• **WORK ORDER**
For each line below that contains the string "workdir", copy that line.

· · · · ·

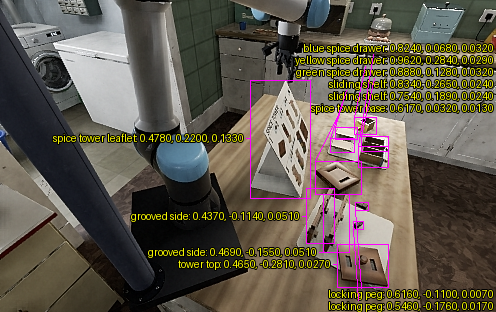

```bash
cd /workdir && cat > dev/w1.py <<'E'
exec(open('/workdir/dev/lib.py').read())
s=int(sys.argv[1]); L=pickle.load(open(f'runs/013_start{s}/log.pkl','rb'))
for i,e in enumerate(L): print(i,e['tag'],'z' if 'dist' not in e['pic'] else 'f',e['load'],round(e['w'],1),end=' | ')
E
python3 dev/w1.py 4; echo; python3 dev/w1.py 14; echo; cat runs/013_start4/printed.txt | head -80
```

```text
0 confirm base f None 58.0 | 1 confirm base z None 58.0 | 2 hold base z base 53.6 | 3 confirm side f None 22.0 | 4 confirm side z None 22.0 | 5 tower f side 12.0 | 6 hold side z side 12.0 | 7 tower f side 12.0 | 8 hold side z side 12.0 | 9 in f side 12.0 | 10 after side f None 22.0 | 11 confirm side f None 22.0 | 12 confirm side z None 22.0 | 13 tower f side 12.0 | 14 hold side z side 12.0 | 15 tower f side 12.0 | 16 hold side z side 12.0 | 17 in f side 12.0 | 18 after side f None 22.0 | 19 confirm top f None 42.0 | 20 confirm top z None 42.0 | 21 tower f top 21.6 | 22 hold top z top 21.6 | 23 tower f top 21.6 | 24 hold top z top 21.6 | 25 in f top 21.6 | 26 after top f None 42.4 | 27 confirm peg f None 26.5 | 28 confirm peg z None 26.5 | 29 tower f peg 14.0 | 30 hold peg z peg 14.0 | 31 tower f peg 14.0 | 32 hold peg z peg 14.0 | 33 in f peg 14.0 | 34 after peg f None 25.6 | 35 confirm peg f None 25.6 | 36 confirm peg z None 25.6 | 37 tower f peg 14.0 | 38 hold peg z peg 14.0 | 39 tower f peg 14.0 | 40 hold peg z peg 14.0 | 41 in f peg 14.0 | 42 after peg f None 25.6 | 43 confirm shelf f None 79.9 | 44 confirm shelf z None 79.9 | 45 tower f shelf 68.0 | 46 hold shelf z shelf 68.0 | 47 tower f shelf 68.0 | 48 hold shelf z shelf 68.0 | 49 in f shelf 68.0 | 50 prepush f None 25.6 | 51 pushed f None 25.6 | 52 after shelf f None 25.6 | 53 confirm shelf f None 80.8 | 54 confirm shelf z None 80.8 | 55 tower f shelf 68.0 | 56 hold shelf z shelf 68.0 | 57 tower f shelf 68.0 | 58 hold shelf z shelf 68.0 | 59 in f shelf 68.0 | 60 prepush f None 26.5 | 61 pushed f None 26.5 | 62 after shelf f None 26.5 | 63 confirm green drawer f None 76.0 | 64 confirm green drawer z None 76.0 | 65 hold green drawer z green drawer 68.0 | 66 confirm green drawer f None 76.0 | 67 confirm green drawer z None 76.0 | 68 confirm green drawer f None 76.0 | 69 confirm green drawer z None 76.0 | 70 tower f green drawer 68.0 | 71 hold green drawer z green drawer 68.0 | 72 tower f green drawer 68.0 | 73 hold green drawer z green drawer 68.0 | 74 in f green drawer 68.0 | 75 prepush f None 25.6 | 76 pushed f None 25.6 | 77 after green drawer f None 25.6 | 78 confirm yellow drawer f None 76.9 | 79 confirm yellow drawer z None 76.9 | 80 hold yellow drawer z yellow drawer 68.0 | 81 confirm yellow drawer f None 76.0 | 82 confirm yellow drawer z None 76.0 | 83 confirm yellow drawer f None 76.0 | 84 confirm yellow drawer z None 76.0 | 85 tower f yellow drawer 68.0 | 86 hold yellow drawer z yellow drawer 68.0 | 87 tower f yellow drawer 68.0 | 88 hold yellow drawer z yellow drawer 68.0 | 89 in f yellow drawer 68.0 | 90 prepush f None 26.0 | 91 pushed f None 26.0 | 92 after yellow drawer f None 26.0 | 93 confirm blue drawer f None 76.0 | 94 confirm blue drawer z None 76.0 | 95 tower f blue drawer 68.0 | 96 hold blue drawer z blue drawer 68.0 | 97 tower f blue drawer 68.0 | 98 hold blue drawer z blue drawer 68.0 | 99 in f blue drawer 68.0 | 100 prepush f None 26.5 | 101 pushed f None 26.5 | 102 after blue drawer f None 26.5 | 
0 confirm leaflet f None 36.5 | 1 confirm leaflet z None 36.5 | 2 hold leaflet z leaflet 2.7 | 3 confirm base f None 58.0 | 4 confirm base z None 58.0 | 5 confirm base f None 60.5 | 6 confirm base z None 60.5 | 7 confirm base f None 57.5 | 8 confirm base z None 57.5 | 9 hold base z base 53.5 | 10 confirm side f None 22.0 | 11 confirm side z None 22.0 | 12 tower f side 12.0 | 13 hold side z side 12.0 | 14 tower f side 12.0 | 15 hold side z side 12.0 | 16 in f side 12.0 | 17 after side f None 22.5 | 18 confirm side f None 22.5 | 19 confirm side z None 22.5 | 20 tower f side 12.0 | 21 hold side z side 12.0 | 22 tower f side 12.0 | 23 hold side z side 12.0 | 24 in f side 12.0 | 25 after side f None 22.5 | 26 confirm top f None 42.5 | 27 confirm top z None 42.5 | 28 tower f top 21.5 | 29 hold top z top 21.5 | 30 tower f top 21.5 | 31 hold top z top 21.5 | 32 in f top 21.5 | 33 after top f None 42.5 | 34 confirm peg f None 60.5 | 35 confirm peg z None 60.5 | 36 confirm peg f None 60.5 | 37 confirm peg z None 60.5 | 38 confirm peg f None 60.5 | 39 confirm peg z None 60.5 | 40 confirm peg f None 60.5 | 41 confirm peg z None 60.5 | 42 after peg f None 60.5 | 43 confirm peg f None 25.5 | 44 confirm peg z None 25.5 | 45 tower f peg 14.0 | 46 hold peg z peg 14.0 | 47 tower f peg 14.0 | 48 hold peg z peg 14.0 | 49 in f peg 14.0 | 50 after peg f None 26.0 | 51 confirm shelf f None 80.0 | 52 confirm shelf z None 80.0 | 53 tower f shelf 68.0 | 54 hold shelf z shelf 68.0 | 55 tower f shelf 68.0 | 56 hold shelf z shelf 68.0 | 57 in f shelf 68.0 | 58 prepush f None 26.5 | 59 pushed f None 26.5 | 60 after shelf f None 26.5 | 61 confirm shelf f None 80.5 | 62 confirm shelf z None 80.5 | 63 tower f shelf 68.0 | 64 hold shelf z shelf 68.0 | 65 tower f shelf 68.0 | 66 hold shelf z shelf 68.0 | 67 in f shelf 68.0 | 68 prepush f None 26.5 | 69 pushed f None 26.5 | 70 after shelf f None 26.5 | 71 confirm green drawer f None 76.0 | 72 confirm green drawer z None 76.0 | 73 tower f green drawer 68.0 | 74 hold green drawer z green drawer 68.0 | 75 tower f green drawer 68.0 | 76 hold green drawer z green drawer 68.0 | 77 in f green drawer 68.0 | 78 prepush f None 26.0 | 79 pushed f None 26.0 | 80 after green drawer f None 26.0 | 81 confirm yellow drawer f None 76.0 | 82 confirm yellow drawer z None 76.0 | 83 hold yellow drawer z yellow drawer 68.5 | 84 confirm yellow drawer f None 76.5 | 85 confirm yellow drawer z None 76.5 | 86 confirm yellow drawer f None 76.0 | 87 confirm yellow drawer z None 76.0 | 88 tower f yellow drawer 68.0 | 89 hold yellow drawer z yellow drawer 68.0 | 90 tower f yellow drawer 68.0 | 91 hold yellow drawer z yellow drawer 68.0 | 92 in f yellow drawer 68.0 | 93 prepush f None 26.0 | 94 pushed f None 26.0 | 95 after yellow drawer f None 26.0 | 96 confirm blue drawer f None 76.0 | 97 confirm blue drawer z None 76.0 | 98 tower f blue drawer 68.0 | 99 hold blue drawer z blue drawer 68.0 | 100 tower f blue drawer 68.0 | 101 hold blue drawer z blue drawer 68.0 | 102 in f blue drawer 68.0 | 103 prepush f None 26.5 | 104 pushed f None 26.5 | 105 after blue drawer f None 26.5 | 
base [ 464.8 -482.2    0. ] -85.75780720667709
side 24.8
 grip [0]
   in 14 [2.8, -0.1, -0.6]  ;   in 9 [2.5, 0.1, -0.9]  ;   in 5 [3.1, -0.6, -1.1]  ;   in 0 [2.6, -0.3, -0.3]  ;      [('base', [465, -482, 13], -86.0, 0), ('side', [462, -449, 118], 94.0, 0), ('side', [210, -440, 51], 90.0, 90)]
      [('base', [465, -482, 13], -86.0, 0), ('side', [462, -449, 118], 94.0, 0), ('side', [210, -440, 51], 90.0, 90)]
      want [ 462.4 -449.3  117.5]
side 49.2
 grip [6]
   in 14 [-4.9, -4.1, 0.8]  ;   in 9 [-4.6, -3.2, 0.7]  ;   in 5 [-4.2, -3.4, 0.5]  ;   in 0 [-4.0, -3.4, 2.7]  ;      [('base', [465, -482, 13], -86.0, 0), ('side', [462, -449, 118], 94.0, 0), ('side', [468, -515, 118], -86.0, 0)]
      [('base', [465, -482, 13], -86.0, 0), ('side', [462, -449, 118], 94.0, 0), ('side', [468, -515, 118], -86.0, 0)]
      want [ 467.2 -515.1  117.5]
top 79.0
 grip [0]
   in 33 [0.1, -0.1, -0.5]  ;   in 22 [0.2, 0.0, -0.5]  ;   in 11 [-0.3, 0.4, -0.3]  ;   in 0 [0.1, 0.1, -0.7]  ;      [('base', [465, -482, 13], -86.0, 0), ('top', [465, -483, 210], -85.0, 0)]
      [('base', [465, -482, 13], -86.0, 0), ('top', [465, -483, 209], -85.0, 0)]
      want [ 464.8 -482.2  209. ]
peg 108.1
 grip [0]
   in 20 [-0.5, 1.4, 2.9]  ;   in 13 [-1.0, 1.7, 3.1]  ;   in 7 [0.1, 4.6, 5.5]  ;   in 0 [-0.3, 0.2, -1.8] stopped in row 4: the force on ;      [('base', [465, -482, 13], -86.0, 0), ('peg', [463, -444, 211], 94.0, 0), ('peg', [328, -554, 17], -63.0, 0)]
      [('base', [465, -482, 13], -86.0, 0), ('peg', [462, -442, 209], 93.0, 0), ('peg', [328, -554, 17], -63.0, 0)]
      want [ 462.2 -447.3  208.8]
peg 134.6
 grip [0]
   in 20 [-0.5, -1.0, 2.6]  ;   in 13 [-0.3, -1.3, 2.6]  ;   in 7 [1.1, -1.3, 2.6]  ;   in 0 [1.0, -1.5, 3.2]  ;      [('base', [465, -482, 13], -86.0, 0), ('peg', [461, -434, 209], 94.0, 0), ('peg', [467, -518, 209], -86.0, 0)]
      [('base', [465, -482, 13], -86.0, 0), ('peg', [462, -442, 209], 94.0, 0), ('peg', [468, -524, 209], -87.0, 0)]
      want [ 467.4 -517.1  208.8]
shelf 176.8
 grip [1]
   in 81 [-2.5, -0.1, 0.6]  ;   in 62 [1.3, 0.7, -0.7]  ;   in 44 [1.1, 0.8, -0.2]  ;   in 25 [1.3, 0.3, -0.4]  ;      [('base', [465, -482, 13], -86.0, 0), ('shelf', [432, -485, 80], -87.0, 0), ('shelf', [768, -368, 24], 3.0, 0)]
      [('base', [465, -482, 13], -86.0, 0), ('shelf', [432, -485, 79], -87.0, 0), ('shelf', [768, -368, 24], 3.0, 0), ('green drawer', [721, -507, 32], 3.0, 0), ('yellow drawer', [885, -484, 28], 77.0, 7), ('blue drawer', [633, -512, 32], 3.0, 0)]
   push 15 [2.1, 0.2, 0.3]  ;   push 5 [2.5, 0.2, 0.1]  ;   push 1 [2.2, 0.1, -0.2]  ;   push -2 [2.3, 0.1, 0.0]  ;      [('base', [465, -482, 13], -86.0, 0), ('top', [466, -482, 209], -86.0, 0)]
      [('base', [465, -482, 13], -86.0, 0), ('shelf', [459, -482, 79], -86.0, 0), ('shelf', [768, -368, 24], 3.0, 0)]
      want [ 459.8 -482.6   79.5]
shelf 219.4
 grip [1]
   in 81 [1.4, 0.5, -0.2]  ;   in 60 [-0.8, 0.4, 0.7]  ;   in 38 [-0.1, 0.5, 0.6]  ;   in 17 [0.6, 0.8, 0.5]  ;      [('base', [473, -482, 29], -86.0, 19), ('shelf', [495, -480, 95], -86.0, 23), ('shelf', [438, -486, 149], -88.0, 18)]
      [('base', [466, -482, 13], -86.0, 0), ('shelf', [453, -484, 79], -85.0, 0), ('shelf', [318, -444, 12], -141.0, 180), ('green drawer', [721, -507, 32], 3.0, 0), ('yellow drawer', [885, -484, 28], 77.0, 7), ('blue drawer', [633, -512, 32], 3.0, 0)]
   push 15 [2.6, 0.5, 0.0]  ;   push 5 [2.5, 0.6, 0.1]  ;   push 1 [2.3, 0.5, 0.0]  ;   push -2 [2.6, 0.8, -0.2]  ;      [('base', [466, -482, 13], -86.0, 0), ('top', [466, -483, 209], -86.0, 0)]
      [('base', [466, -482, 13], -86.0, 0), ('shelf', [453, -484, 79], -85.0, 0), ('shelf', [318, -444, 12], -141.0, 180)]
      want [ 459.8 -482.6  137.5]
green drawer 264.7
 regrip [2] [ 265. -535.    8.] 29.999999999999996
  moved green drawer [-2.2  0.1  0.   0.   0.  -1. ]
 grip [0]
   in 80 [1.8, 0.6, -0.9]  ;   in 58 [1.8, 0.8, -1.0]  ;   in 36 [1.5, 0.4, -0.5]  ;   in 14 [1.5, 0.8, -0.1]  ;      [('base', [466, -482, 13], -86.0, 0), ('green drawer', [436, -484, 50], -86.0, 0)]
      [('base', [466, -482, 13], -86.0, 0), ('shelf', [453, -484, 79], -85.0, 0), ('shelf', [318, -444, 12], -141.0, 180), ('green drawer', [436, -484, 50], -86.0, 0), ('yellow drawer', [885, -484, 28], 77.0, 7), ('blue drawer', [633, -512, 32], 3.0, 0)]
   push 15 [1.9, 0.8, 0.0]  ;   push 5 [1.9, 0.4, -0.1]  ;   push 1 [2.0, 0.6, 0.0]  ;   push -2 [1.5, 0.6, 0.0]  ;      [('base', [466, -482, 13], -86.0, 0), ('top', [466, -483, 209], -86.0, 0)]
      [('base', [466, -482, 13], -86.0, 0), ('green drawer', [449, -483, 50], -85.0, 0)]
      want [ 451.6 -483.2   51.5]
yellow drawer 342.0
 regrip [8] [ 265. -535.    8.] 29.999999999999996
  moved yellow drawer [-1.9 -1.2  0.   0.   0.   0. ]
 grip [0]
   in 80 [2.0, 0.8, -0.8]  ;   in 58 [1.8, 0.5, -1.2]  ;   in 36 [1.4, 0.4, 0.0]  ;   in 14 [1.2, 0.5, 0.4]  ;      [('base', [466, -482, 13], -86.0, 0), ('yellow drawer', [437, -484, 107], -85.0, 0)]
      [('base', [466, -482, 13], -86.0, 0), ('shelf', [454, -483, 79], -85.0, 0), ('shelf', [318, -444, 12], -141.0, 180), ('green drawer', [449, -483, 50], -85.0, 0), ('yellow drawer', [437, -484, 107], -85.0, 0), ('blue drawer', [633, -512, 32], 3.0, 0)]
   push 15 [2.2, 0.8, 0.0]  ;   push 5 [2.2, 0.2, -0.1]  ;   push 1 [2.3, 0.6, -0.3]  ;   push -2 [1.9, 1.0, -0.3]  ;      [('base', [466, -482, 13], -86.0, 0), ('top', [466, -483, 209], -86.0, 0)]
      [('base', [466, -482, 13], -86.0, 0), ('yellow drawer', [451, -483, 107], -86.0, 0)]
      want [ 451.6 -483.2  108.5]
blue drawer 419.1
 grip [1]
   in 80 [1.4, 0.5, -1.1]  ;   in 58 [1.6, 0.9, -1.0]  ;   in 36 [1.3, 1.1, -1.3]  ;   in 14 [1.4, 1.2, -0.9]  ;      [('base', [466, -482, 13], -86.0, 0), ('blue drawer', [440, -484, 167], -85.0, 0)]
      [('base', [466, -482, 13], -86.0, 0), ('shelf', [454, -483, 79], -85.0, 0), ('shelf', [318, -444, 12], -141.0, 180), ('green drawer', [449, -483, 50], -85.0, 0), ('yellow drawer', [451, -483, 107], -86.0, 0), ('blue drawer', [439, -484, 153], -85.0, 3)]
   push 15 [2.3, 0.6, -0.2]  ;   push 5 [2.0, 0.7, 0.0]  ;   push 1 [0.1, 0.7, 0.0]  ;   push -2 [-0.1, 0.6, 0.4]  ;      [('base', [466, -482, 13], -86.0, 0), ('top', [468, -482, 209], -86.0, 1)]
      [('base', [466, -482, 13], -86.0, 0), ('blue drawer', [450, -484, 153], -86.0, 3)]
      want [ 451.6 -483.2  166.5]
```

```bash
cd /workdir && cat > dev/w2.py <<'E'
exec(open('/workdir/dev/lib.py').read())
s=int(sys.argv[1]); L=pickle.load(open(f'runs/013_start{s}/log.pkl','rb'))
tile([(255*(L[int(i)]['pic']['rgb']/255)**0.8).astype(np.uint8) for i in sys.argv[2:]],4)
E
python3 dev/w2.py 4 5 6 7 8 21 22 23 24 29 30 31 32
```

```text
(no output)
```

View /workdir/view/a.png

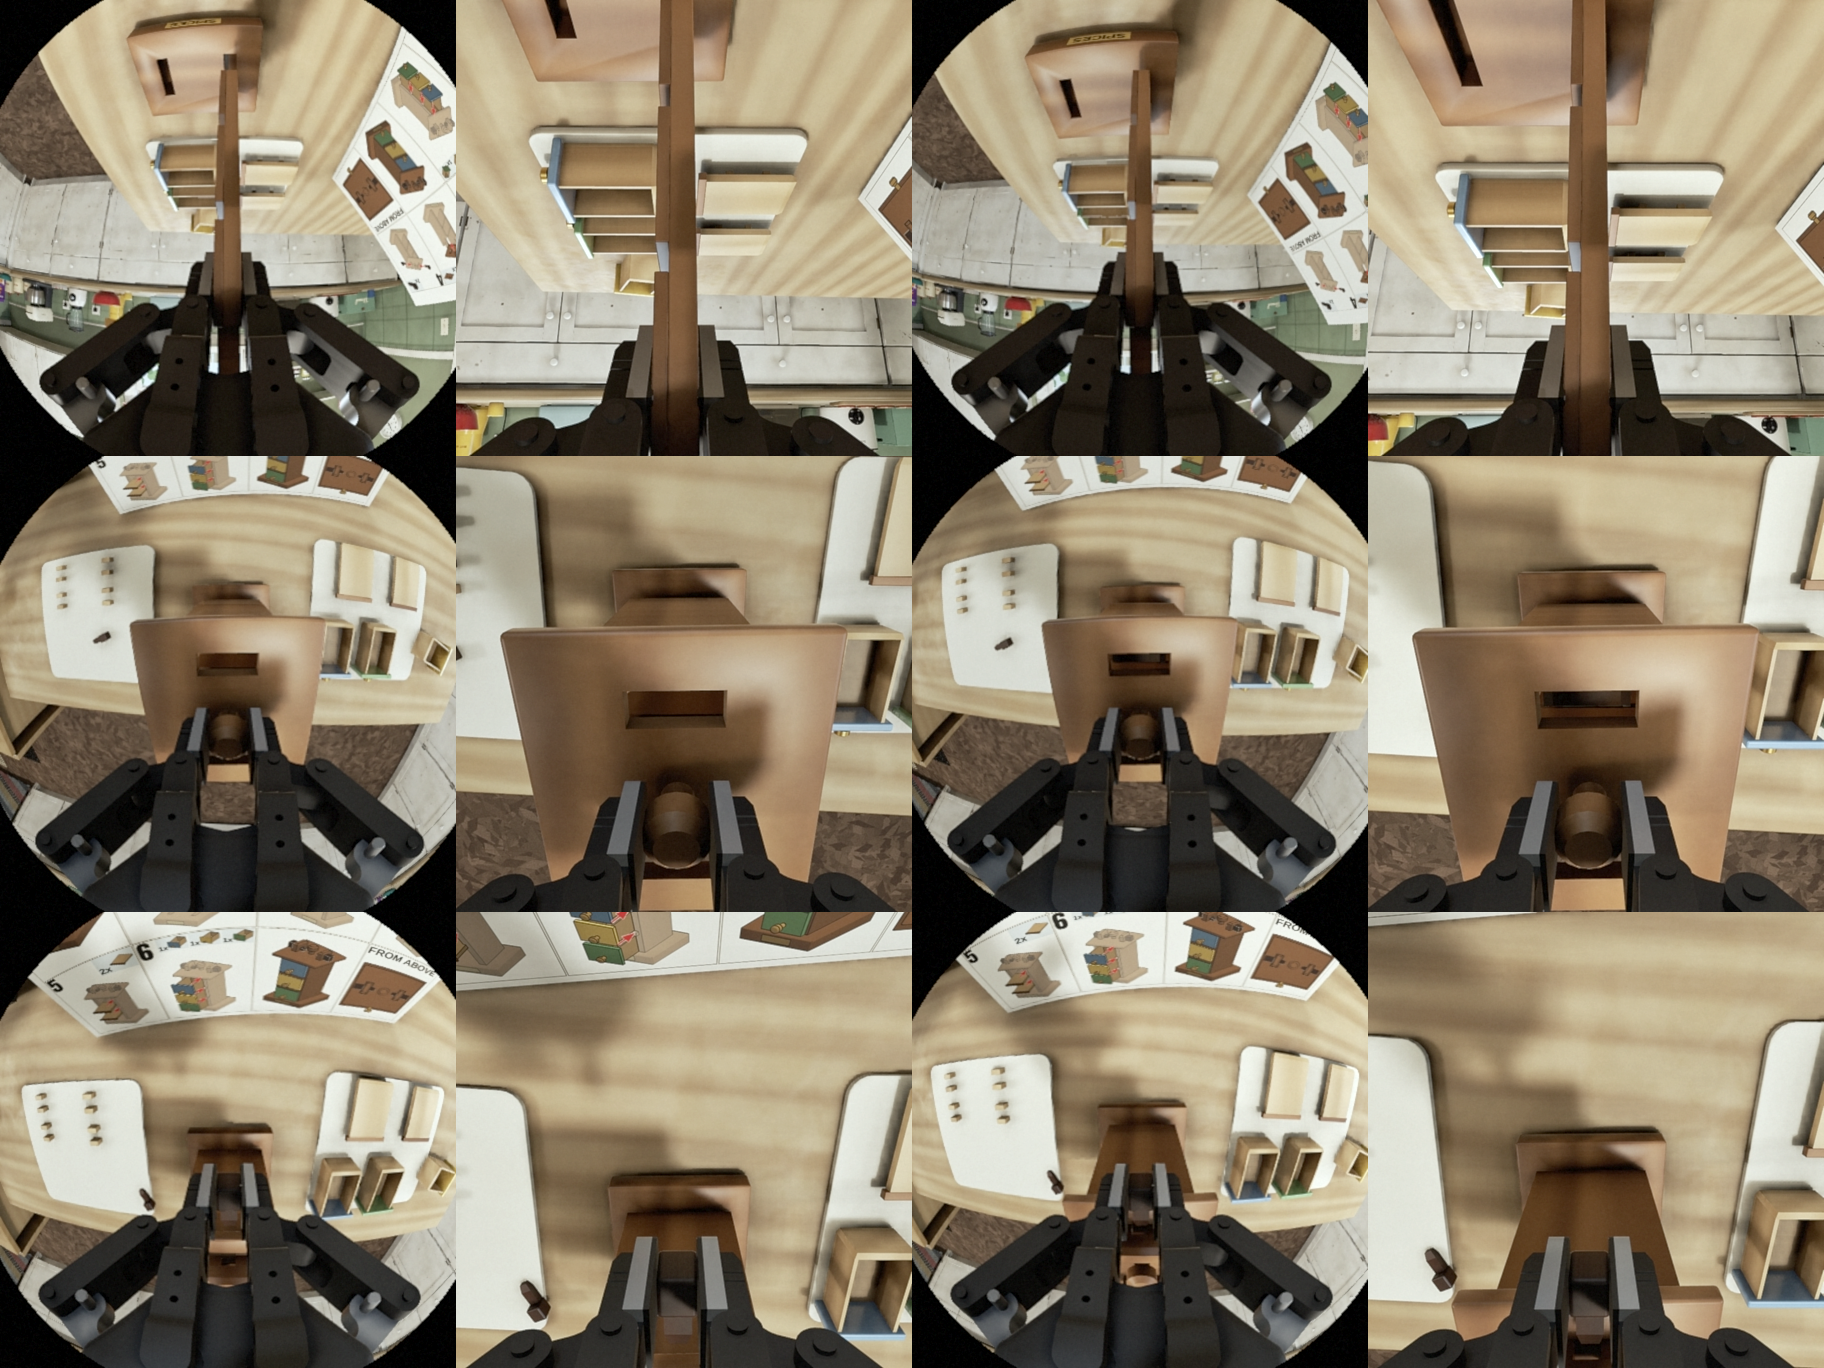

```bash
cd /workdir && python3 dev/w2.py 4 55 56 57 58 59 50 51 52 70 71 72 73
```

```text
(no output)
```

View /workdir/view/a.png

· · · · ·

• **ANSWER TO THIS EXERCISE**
cd /workdir && cat > dev/w1.py <<'E'
exec(open('/workdir/dev/lib.py').read())
cd /workdir && cat > dev/w2.py <<'E'
exec(open('/workdir/dev/lib.py').read())
View /workdir/view/a.png
cd /workdir && python3 dev/w2.py 4 55 56 57 58 59 50 51 52 70 71 72 73
View /workdir/view/a.png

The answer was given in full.